Environmental NGOs contacted by our newsroom endorsed the plan’s emphasis on ecosystem-based adaptation, notably the restoration of mangroves along the Kouilou and Ogooué estuaries, although they insist that local communities must be consulted in detailed design stages to avoid resettlement tensions.
Most importantly, the plan embeds a gender lens: at least forty per cent of jobs generated by reconstruction sites must be allocated to women, and disaggregated indicators will be published. Such commitments echo the national gender equality policy adopted in 2022 and reassure development partners.
Governance and policy alignment
Institutionally, a Steering Committee chaired by the Prime Minister will supervise implementation, supported by a technical secretariat within the Ministry of Planning. Quarterly dashboards will track progress, finance and gender mainstreaming, with data released on an open portal to reassure partners.

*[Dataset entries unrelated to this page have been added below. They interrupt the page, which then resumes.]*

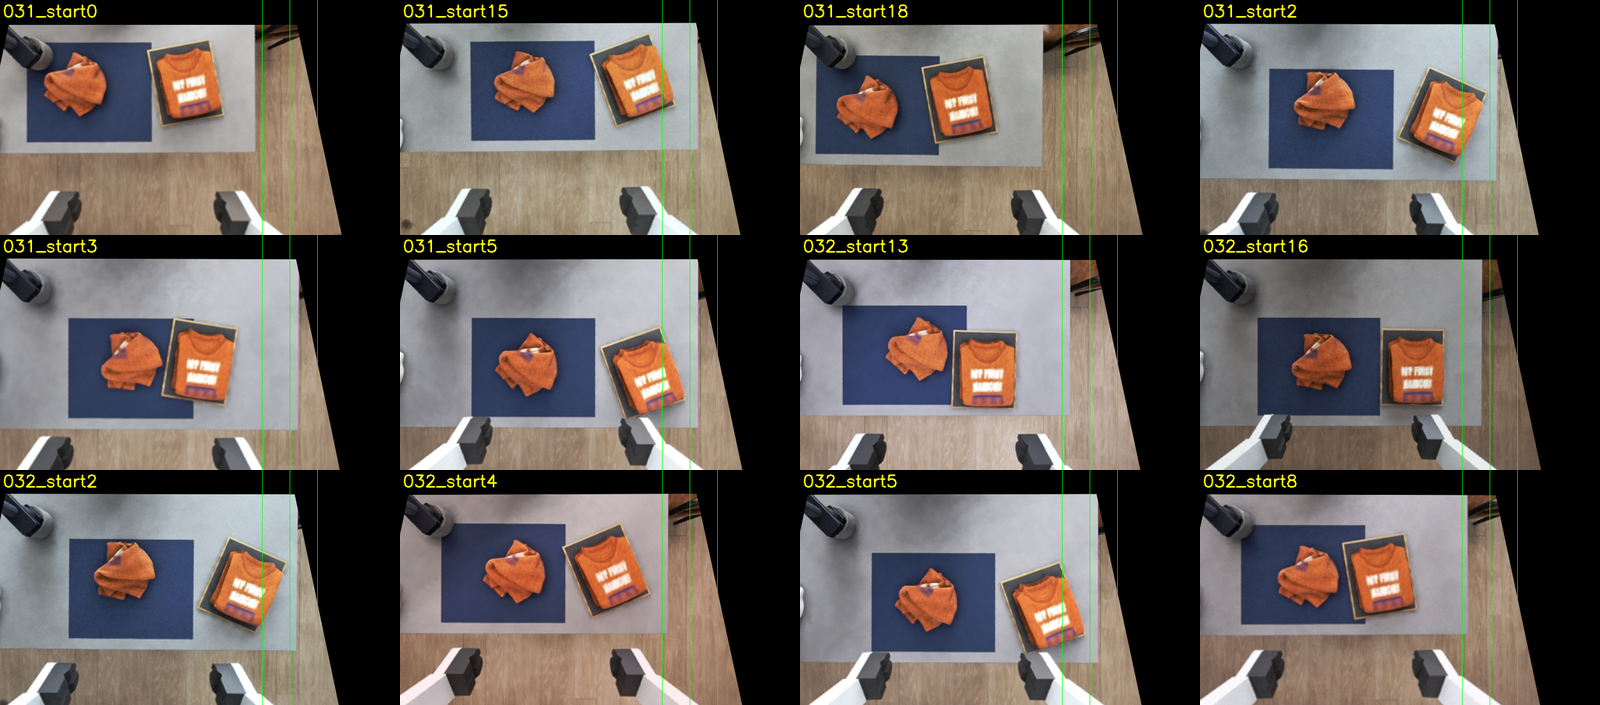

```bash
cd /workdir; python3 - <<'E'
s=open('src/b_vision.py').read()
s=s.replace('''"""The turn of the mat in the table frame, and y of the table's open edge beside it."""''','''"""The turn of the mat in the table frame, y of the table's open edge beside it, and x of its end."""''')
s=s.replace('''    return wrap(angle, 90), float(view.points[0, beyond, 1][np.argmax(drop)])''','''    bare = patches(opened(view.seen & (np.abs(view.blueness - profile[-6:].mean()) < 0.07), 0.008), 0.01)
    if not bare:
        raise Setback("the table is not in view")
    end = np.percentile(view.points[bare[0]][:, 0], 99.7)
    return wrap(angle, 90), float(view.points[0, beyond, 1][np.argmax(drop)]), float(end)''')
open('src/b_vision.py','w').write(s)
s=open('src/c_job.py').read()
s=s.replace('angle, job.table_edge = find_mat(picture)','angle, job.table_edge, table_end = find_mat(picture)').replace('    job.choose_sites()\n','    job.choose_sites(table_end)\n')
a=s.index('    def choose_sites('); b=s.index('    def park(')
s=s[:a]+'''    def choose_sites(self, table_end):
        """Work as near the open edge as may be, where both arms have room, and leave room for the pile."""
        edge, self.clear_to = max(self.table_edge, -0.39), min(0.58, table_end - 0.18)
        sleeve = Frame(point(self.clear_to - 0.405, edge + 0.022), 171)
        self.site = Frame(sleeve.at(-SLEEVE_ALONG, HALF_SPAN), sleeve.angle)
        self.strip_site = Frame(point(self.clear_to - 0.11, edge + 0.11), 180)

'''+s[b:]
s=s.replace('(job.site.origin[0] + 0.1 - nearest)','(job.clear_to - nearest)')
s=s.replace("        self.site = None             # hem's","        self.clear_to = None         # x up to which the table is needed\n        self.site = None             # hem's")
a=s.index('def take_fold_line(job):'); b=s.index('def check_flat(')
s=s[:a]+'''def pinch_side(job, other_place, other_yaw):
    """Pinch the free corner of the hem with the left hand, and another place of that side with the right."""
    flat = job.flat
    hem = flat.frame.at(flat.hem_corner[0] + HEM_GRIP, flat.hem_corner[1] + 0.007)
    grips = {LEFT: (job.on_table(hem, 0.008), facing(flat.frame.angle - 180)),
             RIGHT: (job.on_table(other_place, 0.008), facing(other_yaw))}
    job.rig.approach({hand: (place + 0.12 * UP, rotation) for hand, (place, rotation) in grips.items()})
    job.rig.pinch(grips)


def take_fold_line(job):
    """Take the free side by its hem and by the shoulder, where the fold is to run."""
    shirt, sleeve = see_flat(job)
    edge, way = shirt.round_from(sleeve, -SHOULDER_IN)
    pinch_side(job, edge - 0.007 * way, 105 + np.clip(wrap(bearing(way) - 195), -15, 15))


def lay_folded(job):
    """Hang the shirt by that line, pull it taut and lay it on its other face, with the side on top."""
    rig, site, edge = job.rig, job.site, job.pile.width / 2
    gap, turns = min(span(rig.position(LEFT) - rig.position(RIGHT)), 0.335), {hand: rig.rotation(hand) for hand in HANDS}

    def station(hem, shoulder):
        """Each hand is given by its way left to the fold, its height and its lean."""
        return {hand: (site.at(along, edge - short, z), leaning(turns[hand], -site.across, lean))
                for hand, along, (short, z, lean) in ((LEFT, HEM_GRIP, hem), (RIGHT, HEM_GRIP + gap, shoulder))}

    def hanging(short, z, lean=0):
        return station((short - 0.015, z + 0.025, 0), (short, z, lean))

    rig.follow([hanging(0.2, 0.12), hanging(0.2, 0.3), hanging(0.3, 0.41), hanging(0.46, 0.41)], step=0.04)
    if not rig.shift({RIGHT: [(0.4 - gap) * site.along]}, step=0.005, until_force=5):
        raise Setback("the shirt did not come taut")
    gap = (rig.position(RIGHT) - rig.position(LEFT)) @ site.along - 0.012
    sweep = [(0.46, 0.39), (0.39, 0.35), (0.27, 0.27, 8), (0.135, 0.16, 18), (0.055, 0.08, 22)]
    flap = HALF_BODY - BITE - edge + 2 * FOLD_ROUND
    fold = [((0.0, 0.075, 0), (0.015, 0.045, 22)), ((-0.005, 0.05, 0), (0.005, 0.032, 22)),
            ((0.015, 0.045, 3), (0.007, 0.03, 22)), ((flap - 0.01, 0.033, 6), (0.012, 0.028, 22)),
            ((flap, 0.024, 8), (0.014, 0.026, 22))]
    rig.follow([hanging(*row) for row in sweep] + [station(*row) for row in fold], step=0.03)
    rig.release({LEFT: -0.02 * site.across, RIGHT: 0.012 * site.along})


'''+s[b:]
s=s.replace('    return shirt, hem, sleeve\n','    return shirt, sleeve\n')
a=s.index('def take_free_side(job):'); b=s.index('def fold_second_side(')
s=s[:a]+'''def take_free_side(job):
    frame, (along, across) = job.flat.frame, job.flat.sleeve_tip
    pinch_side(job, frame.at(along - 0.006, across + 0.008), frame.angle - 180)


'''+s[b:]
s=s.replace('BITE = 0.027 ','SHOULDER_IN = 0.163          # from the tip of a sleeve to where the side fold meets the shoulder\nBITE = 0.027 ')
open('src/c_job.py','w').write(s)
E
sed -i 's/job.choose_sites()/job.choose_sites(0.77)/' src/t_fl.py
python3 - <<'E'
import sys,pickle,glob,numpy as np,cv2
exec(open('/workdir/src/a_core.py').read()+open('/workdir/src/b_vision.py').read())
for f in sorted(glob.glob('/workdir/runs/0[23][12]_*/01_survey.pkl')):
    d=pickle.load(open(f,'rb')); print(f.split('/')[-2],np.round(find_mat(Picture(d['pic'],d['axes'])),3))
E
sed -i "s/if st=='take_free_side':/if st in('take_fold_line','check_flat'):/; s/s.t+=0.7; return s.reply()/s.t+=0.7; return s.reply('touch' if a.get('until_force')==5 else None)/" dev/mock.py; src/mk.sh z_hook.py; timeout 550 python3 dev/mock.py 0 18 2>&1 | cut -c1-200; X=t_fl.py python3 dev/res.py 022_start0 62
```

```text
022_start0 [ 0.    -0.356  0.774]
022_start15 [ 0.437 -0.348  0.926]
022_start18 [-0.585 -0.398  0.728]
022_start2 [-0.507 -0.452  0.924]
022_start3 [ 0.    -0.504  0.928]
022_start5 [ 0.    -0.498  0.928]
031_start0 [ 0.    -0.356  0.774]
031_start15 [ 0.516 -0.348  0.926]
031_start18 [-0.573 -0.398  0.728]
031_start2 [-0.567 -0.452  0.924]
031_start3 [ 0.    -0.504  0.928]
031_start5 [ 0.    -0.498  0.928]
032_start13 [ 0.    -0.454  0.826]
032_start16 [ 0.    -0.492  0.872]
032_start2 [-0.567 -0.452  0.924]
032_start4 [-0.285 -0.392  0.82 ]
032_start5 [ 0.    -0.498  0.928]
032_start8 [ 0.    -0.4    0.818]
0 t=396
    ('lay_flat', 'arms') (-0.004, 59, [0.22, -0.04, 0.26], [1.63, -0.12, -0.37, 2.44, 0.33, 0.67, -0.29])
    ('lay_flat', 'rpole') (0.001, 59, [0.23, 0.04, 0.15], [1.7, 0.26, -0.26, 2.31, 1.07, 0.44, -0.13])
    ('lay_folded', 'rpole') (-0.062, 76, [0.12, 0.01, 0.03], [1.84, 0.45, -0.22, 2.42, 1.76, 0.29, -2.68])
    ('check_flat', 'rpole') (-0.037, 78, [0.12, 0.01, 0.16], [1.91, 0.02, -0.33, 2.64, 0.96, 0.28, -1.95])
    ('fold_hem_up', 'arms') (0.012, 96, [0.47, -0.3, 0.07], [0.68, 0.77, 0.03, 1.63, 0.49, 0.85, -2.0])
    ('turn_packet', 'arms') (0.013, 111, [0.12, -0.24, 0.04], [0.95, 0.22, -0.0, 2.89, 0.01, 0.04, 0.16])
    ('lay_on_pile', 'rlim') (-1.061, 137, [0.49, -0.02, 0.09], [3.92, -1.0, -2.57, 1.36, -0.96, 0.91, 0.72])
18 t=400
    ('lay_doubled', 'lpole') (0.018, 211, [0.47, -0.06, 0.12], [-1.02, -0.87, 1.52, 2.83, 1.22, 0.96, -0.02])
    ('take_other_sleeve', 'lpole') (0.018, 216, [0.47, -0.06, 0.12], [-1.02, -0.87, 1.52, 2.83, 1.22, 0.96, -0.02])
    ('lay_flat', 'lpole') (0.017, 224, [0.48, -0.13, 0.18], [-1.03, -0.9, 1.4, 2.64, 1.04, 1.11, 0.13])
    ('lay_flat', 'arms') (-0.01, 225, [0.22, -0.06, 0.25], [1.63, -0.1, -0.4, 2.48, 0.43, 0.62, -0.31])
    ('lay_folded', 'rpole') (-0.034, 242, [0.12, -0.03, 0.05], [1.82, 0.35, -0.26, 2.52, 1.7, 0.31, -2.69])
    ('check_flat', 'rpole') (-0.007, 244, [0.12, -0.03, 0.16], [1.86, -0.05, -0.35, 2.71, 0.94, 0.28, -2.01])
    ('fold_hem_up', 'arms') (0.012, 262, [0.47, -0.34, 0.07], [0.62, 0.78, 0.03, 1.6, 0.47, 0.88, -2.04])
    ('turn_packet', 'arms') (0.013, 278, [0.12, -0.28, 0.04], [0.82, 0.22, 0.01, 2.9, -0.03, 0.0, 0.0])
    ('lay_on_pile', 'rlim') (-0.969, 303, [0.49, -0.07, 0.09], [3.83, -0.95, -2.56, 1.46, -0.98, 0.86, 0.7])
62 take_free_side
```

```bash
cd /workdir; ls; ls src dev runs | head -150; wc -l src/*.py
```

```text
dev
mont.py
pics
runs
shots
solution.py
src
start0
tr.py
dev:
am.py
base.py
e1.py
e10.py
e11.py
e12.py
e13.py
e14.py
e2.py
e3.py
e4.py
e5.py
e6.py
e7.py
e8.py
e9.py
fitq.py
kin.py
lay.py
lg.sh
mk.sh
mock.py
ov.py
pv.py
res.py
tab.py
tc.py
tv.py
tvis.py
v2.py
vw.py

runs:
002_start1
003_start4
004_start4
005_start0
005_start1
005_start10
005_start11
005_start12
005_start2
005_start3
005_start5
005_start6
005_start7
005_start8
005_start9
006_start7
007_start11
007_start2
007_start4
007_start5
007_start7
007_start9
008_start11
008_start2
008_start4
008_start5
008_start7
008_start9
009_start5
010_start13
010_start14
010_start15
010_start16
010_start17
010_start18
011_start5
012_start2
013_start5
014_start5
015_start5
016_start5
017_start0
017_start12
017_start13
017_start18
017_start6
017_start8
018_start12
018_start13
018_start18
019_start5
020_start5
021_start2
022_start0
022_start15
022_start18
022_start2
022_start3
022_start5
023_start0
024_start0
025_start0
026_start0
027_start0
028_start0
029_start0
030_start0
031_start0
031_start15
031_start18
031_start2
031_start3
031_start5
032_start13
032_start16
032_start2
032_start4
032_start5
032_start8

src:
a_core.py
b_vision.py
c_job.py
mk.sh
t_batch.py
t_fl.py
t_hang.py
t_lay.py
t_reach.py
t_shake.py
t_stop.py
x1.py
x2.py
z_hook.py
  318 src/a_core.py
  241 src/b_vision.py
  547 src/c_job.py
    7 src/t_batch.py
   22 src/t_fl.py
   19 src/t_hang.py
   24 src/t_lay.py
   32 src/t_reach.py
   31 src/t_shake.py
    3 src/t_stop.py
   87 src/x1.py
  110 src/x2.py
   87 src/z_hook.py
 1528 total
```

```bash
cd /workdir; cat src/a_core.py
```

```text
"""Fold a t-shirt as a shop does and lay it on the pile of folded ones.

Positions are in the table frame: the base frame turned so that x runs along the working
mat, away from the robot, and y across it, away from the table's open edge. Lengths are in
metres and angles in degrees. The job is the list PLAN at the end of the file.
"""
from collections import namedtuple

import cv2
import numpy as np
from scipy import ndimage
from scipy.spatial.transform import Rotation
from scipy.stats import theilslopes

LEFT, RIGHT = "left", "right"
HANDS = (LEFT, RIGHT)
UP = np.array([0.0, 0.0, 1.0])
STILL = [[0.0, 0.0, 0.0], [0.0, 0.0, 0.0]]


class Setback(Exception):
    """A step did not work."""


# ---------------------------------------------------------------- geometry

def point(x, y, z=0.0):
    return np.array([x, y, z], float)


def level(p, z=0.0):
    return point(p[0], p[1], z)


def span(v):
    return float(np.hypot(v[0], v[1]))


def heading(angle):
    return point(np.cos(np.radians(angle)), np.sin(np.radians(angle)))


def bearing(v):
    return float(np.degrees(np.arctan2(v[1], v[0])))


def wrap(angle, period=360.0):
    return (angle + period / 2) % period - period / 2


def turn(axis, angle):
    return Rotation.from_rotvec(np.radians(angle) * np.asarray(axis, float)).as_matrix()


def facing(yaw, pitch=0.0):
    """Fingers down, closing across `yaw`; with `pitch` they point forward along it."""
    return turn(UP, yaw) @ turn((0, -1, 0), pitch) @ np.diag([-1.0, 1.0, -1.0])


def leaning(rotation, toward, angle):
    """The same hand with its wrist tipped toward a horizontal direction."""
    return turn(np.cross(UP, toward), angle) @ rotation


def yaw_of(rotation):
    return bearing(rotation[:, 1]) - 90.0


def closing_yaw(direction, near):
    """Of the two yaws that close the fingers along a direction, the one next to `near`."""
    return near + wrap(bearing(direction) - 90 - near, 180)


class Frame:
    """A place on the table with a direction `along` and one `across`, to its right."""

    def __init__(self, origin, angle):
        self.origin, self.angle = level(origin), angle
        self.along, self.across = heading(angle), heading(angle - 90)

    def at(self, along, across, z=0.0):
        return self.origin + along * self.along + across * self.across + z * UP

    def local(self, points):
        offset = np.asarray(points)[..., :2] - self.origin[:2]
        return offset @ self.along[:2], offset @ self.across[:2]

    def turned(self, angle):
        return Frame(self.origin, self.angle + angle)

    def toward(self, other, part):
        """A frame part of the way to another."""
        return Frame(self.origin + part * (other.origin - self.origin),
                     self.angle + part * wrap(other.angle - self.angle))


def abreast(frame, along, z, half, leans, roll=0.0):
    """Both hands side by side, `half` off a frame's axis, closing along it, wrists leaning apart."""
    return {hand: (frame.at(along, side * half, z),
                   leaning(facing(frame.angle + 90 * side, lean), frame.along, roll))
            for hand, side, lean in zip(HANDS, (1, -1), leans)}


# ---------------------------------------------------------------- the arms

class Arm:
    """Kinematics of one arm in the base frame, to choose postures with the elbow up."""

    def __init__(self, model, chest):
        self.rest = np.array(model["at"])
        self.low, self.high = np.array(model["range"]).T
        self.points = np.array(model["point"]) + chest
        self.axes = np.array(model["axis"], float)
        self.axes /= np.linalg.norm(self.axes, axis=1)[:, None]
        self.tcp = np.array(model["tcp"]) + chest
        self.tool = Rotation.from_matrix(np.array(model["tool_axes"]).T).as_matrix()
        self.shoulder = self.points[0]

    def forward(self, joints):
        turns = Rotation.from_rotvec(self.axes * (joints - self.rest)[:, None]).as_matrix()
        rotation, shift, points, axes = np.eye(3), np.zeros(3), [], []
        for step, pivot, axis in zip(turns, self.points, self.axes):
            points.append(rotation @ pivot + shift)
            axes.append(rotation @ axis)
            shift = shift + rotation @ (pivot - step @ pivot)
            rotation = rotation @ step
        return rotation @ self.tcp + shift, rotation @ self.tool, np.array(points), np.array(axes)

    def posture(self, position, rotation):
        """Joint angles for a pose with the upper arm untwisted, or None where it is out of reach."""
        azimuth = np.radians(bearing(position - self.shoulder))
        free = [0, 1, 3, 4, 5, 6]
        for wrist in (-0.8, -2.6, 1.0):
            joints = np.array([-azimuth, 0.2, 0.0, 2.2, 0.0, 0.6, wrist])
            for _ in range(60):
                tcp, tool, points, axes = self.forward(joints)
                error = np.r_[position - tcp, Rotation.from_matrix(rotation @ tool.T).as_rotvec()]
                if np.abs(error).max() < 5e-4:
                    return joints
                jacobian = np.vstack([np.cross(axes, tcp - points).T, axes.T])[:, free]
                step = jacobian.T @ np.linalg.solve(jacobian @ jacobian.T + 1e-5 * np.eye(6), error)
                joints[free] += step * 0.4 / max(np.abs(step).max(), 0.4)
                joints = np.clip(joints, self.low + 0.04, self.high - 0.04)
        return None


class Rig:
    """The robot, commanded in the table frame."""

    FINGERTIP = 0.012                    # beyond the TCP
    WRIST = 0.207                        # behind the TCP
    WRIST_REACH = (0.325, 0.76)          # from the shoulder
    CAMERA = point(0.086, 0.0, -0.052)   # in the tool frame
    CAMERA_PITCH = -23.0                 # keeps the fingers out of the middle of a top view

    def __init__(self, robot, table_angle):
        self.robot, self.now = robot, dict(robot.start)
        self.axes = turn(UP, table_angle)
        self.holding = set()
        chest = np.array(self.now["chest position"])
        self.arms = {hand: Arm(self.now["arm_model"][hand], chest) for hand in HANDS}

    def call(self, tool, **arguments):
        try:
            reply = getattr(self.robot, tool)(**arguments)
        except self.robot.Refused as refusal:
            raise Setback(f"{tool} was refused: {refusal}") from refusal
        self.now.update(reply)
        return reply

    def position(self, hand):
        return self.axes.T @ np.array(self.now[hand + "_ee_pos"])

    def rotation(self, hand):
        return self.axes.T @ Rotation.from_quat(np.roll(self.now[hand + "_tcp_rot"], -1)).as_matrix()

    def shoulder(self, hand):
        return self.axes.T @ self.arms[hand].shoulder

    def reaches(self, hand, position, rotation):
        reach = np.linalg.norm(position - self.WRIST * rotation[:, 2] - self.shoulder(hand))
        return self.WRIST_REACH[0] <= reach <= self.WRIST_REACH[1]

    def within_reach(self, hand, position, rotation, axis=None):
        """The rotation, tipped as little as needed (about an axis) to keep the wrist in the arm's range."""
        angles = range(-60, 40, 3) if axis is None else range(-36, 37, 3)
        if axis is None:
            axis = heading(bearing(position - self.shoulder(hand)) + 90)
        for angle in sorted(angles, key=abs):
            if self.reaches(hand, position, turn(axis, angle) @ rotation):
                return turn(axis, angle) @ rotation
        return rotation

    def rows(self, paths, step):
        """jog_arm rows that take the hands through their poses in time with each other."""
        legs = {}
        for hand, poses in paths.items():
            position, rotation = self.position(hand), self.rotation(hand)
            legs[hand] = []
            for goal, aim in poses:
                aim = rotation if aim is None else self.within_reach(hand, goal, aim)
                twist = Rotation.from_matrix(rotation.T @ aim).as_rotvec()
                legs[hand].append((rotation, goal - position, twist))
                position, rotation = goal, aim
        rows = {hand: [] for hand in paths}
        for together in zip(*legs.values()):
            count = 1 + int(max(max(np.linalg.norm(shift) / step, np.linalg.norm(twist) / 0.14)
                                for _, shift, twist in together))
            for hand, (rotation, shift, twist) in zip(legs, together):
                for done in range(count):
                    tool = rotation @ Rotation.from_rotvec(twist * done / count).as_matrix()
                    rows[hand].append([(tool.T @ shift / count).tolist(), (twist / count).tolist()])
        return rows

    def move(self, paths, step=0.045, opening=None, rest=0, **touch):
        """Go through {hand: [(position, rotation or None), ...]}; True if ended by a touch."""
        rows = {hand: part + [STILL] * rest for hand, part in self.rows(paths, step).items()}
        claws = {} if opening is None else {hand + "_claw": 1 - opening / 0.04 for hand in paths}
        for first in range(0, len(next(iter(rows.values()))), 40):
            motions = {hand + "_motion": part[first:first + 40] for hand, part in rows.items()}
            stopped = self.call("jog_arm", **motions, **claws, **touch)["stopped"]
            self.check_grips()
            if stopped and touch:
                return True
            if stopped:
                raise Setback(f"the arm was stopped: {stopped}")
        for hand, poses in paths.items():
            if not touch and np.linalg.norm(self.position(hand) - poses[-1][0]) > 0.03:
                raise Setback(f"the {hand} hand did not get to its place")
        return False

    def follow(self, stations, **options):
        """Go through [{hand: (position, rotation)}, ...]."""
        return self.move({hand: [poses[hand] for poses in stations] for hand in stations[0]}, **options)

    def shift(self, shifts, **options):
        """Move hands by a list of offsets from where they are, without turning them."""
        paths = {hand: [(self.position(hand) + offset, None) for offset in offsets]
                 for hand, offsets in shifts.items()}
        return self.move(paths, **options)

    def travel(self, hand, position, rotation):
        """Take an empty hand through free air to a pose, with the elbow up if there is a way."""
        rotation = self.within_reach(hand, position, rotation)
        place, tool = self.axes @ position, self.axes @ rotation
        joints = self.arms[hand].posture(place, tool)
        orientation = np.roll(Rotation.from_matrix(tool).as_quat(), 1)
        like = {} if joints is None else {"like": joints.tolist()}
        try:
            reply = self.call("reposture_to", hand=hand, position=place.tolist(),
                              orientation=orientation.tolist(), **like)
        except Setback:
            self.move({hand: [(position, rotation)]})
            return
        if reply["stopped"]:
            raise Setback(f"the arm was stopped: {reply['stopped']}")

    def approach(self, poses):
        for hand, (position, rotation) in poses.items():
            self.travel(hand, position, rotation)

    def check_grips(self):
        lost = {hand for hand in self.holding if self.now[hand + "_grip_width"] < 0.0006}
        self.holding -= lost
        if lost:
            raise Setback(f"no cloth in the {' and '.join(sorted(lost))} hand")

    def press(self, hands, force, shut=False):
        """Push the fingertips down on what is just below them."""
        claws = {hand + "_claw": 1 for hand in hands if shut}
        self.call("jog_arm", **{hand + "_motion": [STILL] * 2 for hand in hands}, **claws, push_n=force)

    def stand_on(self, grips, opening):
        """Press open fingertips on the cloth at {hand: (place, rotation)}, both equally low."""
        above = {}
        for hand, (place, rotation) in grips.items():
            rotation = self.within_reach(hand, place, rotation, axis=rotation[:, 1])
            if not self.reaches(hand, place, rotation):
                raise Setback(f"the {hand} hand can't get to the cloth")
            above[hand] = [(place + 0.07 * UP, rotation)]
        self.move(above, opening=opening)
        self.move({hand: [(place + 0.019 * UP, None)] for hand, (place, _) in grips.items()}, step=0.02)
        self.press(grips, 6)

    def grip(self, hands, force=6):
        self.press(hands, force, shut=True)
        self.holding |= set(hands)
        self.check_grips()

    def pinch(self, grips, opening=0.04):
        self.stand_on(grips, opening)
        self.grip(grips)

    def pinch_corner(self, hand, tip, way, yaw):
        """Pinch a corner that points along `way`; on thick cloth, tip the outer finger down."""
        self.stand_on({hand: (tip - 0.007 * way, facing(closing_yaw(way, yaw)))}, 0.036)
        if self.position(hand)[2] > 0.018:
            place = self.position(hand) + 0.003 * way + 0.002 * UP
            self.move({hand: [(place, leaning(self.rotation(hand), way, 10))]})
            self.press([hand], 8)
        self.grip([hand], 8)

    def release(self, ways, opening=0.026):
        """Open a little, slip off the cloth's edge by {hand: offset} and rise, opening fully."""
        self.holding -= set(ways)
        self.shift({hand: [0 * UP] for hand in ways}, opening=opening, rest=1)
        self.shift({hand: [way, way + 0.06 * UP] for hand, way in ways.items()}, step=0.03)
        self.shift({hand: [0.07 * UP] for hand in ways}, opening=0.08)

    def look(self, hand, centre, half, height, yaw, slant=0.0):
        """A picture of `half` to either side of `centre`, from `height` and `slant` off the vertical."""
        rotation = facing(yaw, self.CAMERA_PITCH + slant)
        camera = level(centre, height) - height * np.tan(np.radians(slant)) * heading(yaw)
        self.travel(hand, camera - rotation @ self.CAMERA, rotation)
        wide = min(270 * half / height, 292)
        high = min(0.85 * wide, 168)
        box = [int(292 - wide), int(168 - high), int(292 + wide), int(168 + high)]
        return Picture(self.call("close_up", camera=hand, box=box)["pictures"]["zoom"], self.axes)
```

Alignment with the African Union’s Agenda 2063 and the United Nations 2030 Sustainable Development Goals is explicitly articulated, allowing the plan to tap multi-lateral grant windows dedicated to Goal 13 on climate action and Goal 9 on resilient infrastructure.
Speaking after the ceremony, a senior Finance Ministry official emphasised that the recovery strategy complements ongoing public financial management reforms backed by the International Monetary Fund, reinforcing transparency and reinforcing investor confidence in the Republic’s capacity to deliver complex programmes on schedule.
Insurance and tech innovation edge
Private insurers are analysing the document to recalibrate catastrophe-risk coverage. A senior executive at Assurances Générales du Congo said actuarial models would now integrate higher flood frequencies, but predicted premiums could stabilise as reinforced infrastructure lowers aggregate exposure over the medium term.
Digital innovation also features. The strategy calls for satellite imagery, drones and AI-powered damage assessment tools to be mainstreamed in post-disaster diagnostics, leveraging local start-ups incubated at the Brazzaville Technopole. This move may open new procurement channels for the Republic’s growing tech ecosystem.
A cautiously optimistic outlook
With cabinet approval anticipated early next year and a first resource-mobilisation conference pencilled in for mid-2024, Congo-Brazzaville appears poised to translate the Build Back Better creed into tangible sites, contracts and jobs, consolidating resilience while supporting inclusive growth.